«Sono l'ufficiale di polizia Betancourt, del distretto di Paris.» «Scusi, ha detto polizia?» «Sì. Lei è da solo in casa? Può sedersi per favore?» «Sono in piedi e sono solo.» «Si sieda, per favore.» «Sono seduto.» «Bene. La chiamo perché abbiamo trovato questo numero sul cellulare di una ragazza qui a Paris; ha subito un incidente. La situazione è molto delicata. Abbiamo chiamato "casa". Quindi supponiamo lei sia della famiglia.» «Sono il suo ragazzo.» «Stiamo cercando di contattare anche i genitori, perché riteniamo opportuno che veniate il più presto possibile a Paris. Non troviamo il loro numero. Lei me lo potrebbe fornire?» «Non li conosco personalmente, mi dia un attimo.» «Bene, la ringrazio. Pensa di venire?» «Certo. Prendo un volo e arrivo.» «Bene, le lascio il numero del...» «È morta, vero?» Troppo silenzio. Lo senti subito quel troppo, è lucido come una lama. «La situazione è critica.» «È morta.» «Mi dispiace molto. La aspettiamo qui, quando potrà.» Clic. Con il cuore in apnea, Franci si imbarca sul primo aereo disponibile e arriva puntuale all'obitorio. Soltanto trenta passi lo dividono dalla cella refrigerata dove giace quel corpo da riconoscere. Varcato il portone, il tempo rallenta e a ogni passo rivede il film clamoroso e coinvolgente della sua meravigliosa storia d'amore. Lui e Marti. Vita, viaggi, discussioni, amore e bellezza, sorprese e giuramenti. Una storia fra due persone che si sono amate, donandosi il bene prezioso della libertà reciproca, qualcosa capace di superare anche la morte. Meet me alla boa è l'esordio narrativo di Paolo Stella, che impasta con strabiliante freschezza i due elementi classici del sentimento, Eros e Thanatos, aggiungendo una scrittura brillantissima. Un libro che trasmette perfettamente la sensazione totalizzante di quando l'amore si impossessa della tua vita e la cambia per sempre.
Paolo Stella (Forlì, 1975) è un creative director e influencer di grande e meritato successo. Con Mondadori ha pubblicato il bestseller Meet me alla boa (2017).
Se fossimo nel 2000, questo libro si chiamerebbe 3 metri sopra il cielo. Ma siamo nel 2018 e allora lo chiamiamo Meet me alla boa.

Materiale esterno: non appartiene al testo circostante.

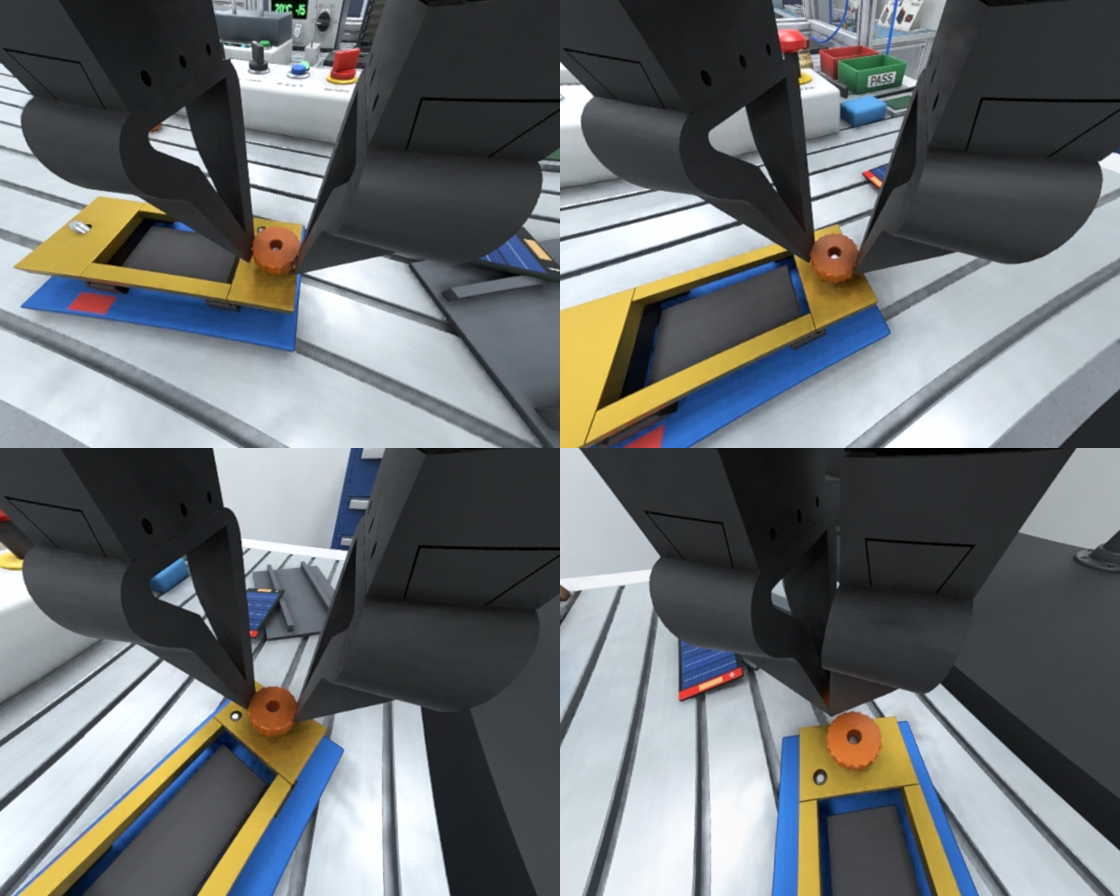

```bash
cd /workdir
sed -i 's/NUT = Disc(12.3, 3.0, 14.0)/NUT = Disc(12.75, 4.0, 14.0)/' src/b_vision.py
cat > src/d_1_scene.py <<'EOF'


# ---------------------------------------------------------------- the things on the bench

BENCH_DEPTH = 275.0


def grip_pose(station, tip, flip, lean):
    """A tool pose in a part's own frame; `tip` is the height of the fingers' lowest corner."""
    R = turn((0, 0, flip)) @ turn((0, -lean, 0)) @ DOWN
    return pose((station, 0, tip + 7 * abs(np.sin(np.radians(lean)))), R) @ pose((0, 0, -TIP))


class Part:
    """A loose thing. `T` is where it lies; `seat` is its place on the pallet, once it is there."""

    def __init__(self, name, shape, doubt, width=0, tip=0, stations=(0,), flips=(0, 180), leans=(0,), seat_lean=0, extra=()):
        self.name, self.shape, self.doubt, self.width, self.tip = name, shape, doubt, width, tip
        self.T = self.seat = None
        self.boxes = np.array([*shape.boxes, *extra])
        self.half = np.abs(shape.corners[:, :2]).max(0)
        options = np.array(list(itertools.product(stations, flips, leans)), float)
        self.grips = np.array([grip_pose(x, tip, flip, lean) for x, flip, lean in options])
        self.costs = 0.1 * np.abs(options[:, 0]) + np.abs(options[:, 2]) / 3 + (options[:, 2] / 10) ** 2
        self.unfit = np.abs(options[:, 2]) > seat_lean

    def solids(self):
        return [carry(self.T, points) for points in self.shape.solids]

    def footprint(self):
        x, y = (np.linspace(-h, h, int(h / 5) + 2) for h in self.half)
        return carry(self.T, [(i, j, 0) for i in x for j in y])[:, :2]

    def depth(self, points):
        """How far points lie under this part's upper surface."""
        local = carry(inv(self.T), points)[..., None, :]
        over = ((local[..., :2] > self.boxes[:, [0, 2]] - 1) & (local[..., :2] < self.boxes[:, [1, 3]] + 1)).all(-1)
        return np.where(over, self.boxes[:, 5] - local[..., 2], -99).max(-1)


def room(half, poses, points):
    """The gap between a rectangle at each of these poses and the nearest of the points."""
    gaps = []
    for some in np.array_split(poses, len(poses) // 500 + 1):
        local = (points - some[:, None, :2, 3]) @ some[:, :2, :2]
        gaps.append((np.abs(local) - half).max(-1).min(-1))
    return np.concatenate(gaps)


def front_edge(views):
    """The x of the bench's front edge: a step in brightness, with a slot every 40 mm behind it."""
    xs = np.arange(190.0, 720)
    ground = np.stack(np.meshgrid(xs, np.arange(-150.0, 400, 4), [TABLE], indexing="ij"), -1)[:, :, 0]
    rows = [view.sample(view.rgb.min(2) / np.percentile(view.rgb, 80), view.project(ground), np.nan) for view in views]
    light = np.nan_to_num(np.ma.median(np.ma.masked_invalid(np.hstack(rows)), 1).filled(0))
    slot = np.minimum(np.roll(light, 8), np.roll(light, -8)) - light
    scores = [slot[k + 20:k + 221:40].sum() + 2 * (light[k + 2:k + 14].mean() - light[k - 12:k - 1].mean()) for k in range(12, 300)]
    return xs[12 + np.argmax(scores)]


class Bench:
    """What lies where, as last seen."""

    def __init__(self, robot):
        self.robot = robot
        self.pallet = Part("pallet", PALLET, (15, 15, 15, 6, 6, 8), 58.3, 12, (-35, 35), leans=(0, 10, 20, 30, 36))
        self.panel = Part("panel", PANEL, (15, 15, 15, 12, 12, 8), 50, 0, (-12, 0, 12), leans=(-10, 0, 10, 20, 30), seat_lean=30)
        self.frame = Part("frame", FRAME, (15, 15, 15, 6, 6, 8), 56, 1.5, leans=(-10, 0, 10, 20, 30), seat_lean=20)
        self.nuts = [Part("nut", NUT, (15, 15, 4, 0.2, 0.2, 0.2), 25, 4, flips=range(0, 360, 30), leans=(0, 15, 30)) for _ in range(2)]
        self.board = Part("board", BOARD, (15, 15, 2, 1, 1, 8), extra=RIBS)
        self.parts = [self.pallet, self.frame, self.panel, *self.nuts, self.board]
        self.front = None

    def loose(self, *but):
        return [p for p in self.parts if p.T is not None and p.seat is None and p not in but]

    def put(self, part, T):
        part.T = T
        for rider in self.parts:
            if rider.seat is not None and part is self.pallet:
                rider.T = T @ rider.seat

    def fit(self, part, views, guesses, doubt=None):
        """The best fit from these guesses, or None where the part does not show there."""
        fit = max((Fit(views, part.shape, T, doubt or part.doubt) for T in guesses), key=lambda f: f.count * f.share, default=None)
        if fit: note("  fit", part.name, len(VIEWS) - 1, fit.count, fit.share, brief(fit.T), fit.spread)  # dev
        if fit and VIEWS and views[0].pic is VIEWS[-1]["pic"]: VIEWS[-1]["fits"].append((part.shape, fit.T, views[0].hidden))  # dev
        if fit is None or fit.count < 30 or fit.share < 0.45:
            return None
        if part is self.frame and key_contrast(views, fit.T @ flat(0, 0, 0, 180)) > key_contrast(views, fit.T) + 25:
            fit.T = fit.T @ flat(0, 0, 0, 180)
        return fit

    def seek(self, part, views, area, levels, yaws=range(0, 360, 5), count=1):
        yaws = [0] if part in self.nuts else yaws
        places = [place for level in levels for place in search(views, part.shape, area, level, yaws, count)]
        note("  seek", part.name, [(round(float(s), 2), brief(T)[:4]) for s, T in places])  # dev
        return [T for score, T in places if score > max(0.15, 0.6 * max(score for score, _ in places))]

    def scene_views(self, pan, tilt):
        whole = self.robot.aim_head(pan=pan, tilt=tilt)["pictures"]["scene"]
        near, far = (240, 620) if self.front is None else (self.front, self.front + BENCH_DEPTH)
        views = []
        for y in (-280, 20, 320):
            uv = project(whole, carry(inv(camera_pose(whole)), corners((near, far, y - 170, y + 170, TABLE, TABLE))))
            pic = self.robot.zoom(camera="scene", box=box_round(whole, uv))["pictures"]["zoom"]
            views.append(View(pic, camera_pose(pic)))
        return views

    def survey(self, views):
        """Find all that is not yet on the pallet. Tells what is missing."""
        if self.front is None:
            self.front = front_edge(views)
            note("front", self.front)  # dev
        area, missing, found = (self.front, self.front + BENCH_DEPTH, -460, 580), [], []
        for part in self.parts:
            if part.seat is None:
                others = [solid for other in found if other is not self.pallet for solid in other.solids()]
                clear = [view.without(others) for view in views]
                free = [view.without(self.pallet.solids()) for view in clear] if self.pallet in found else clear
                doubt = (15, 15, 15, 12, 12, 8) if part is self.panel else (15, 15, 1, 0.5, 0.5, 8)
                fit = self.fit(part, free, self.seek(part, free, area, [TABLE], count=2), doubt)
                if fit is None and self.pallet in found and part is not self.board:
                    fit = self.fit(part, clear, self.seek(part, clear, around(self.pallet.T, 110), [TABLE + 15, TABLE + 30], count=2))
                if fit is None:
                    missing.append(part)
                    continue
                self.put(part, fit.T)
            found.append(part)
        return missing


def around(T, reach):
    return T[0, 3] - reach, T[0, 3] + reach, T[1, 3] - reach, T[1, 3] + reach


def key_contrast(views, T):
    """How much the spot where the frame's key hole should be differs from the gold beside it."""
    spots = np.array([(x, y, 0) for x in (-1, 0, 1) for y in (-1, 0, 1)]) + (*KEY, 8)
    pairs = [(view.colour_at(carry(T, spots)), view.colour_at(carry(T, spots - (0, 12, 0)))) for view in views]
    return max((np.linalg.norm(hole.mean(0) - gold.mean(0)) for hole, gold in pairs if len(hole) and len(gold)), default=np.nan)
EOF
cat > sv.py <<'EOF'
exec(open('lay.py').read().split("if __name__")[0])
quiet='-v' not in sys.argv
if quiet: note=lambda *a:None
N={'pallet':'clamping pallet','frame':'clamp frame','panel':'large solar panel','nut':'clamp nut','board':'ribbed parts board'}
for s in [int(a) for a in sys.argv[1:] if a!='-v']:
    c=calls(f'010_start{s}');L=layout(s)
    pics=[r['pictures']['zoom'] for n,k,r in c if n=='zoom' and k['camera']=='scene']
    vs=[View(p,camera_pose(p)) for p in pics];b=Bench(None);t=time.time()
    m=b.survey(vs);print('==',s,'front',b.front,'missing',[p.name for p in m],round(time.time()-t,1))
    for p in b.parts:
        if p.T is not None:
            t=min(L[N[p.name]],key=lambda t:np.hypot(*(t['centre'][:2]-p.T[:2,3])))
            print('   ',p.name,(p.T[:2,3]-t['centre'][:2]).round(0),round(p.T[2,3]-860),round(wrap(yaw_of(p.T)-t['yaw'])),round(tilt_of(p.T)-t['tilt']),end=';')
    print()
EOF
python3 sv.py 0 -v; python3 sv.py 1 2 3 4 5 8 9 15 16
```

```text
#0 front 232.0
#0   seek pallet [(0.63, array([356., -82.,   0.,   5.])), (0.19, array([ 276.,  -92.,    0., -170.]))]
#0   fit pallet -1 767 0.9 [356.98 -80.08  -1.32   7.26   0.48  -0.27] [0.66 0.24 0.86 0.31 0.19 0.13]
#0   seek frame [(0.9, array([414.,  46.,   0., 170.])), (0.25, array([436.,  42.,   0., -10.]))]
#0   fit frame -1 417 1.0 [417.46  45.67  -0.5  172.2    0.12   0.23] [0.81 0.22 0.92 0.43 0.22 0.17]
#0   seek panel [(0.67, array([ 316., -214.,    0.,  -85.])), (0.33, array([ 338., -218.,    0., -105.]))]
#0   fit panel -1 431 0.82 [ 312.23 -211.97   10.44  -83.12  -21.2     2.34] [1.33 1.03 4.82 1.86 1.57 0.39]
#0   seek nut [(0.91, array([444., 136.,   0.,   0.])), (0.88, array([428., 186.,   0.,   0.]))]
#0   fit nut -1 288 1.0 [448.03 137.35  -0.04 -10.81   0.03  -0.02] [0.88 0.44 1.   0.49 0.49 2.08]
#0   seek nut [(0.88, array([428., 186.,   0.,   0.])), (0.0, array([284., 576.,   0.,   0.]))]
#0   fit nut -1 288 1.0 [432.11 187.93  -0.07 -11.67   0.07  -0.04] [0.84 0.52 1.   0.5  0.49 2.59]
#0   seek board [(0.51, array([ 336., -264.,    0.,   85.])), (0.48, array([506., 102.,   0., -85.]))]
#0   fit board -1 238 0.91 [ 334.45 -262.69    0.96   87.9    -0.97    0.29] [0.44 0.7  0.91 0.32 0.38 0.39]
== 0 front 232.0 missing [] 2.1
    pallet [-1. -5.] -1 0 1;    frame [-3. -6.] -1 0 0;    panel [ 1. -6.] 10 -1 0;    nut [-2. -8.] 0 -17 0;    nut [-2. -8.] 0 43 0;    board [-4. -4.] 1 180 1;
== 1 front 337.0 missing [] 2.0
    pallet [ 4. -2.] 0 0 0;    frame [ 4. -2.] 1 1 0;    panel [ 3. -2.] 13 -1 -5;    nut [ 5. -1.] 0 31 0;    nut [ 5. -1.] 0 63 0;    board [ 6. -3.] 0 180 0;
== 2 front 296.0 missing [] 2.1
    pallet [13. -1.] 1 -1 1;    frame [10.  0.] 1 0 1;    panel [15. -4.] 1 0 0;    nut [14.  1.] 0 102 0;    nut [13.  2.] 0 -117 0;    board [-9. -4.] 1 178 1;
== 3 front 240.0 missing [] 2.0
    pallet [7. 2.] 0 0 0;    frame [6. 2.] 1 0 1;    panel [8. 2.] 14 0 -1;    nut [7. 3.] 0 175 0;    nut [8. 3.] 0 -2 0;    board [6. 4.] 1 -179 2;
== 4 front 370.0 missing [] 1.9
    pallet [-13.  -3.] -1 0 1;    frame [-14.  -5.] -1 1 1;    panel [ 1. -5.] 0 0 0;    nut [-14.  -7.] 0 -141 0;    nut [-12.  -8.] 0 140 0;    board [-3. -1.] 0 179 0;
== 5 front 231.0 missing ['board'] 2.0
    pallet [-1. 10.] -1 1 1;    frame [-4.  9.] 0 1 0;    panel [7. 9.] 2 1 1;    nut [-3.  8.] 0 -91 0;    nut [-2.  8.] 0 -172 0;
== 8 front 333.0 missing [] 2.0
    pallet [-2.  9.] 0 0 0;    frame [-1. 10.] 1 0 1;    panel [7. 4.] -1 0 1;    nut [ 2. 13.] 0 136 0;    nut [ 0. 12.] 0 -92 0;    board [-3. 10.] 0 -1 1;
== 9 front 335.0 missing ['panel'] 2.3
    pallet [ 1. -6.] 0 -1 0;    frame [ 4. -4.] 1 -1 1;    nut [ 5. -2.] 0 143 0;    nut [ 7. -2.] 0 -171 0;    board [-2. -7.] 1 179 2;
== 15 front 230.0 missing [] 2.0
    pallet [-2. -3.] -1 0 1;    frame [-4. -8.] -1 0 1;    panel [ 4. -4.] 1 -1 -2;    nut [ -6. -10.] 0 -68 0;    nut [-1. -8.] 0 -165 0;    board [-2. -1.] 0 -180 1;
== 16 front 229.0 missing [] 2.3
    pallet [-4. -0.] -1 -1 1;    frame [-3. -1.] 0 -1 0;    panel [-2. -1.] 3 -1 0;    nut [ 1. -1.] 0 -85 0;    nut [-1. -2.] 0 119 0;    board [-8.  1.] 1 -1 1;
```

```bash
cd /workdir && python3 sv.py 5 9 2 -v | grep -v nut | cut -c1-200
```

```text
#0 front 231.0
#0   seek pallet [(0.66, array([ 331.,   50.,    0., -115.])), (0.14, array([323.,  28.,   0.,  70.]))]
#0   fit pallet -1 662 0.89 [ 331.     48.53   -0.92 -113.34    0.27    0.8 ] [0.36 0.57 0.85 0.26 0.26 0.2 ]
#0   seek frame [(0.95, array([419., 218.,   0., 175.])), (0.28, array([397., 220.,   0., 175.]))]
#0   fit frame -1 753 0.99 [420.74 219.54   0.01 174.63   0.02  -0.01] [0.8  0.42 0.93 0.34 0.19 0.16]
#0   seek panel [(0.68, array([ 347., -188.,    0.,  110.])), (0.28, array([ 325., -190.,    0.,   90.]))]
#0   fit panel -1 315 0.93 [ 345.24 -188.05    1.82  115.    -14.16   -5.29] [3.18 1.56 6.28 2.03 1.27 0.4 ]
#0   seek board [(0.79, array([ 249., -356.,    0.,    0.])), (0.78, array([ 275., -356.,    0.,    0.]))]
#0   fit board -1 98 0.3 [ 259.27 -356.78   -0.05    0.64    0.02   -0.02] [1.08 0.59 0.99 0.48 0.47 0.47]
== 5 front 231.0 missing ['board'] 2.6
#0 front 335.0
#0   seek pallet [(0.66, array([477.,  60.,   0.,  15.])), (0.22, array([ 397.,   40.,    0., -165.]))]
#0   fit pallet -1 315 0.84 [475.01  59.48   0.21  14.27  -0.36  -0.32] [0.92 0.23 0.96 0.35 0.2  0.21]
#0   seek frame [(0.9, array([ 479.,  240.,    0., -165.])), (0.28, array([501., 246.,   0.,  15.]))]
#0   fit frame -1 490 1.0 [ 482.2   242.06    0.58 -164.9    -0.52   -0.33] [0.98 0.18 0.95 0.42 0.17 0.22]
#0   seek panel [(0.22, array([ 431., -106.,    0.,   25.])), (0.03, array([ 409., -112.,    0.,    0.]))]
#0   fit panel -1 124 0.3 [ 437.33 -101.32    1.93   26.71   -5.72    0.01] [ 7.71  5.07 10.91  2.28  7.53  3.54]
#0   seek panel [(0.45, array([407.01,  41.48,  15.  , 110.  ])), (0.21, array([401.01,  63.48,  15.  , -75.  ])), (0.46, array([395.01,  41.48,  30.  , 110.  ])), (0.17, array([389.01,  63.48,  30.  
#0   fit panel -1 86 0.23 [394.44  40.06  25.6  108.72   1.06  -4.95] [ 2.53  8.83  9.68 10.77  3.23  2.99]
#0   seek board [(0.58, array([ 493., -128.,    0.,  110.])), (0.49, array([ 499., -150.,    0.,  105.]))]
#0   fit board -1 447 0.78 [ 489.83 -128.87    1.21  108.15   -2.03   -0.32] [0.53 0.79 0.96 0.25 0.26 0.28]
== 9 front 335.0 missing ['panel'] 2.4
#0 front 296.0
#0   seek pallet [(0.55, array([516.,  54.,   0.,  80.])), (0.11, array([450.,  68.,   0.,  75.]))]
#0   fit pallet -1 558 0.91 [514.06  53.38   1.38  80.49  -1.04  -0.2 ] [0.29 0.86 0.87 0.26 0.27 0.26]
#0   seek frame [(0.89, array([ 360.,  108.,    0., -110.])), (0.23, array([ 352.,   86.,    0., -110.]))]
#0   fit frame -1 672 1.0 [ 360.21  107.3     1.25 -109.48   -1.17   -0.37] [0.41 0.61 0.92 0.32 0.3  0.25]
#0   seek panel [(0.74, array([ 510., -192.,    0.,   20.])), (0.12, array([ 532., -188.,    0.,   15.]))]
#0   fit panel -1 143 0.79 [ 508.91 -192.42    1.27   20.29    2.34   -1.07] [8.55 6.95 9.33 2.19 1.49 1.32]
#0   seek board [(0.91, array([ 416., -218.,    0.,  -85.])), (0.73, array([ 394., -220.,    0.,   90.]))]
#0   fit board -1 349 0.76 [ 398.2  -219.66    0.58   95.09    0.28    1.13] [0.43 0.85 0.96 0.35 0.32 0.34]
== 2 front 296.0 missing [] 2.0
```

Lo stile e il target direi che sono più o meno uguali, e con questo non voglio dire che sia un brutto libro, solo molto... banale. Stella per me non ha centrato in pieno l'obiettivo, mi aspettavo qualcosa di diverso. Certo, è una storia in cui è facile immedesimarsi, che parla di gente più o meno comune che vive situazioni più o meno comuni. Intrisa di sentimentalismo, amore e apprensione, forse un po' troppo elaborata la scrittura in alcuni punti. Si sente che l'autore arriva dal mondo dei social, con quelle frasi che ti getta lì, come un amo a cui abboccare, che puntualmente diventeranno didascalie sotto foto di paesaggi mozzafiato (perché ammettiamolo, siamo sempre tutti alla ricerca della frase perfetta). Un po' banale, ma scorre via senza troppi problemi. Classica lettura da ombrellone, di quelle che non hanno bisogno di troppa concentrazione.
Paolo Stella è un bravissimo writer, ma a quanto pare solo per post brevi. Seguo il suo blog da quando è nato e le aspettative per il suo libro erano abbastanza alte e largamente DELUSE. È un romanzo scontato, pieno di frasi che sicuro molti sottolineeranno, e a tratti anche molto Noioso. Molto più bello 3MSC di Moccia.
Potenzialmente avrebbe potuto essere una grande storia, ma è narrata in modo pessimo. Il tono è melenso e artificioso, abbondanti gli errori di lessico (una rosa non è "spanata" ma al massimo "spampanata") e grammaticali ("beneficienza" non si può proprio vedere). Più che un libro ho avuto l'impressione di leggere un lungo post su Facebook, con tante frasi ad effetto che sembrano essere state inserite apposta per venire pubblicate sui social. In sintesi: banale e superficiale. Anche un bambino saprebbe esprimersi meglio e con più originalità.
Un'altra storia che, dalla quarta di copertina, poteva essere ma non è stata. E stavolta non ho niente di positivo da segnalare e nessun elemento da salvare, mi dispiace. La trama presenta due temi importanti: l'amore (quello del "per sempre") e la morte (improvvisa). Non sono argomenti facilissimi da gestire, lo sappiamo, infatti la differenza la fa lo stile, il modo in cui l'autore riesce a coinvolgere il lettore... ecco, non è questo il caso. Qui ci troviamo davanti al racconto in prima persona del protagonista farcito di banalità e frivolezze sparate a casaccio, intervallate da frasi a effetto (?) già sentite e scritte pure male (la lingua italiana, questa sconosciuta!). Un monologo noioso e ripetitivo, che mi ha lasciato il nulla e il niente.
«Come se la regola del "meno più meno fa più" fosse un'equazione applicabile alle dinamiche del dolore cosicché due dolori sommati potessero essere una felicità.»
Lo spiegano in qualunque scuola, credo, che la somma di numeri concordi dà un numero concorde. E no, non si può soprassedere ad errori del genere, non se ti professi scrittore, non se vuoi fare il filosofo, quello che sa, che ha imparato tutto, non se ti pubblica la Mondadori. E la punteggiatura, soprattutto.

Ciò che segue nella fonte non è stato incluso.